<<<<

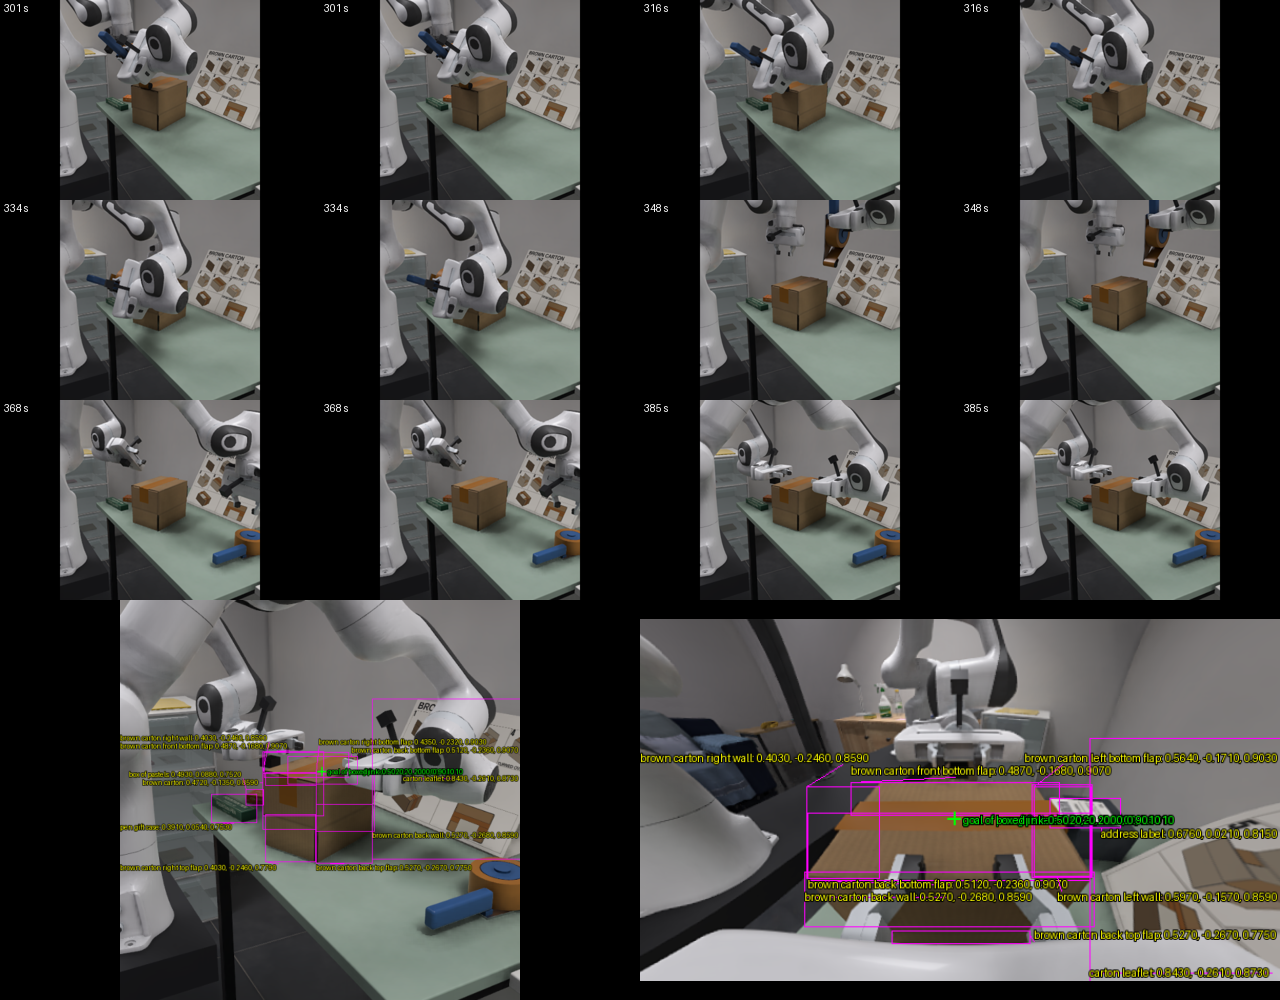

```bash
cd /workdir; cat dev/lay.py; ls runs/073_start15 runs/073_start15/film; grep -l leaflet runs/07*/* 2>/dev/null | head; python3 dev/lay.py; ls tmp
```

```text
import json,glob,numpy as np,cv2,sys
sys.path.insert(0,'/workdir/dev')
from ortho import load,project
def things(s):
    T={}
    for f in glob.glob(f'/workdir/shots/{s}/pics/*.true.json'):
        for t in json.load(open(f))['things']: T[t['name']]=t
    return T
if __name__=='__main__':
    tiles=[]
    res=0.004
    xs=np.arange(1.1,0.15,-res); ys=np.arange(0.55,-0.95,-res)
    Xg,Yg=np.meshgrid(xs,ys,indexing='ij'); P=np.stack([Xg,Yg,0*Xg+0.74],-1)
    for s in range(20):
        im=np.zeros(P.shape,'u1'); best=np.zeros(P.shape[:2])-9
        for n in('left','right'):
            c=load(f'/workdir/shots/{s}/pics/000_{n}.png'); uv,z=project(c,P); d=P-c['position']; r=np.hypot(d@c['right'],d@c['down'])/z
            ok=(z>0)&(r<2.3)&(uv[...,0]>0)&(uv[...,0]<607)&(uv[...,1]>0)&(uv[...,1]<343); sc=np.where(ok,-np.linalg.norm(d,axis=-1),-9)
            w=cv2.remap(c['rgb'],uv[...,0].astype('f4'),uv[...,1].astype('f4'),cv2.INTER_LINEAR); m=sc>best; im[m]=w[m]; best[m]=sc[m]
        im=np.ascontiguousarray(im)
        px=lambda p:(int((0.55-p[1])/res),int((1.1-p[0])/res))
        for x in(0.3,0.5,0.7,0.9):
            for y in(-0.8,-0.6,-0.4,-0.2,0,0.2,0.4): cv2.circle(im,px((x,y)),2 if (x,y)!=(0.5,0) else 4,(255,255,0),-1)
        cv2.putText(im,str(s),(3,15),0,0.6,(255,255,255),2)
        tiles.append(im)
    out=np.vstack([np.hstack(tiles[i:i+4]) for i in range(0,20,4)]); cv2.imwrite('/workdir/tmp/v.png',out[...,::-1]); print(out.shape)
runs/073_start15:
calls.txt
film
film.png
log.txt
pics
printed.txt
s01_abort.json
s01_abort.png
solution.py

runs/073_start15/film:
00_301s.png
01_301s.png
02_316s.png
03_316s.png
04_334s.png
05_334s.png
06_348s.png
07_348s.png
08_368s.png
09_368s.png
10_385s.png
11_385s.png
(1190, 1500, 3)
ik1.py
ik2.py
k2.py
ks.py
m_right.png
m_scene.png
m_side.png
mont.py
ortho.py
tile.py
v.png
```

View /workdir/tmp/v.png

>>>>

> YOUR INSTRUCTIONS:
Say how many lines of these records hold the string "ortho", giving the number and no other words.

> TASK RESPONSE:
2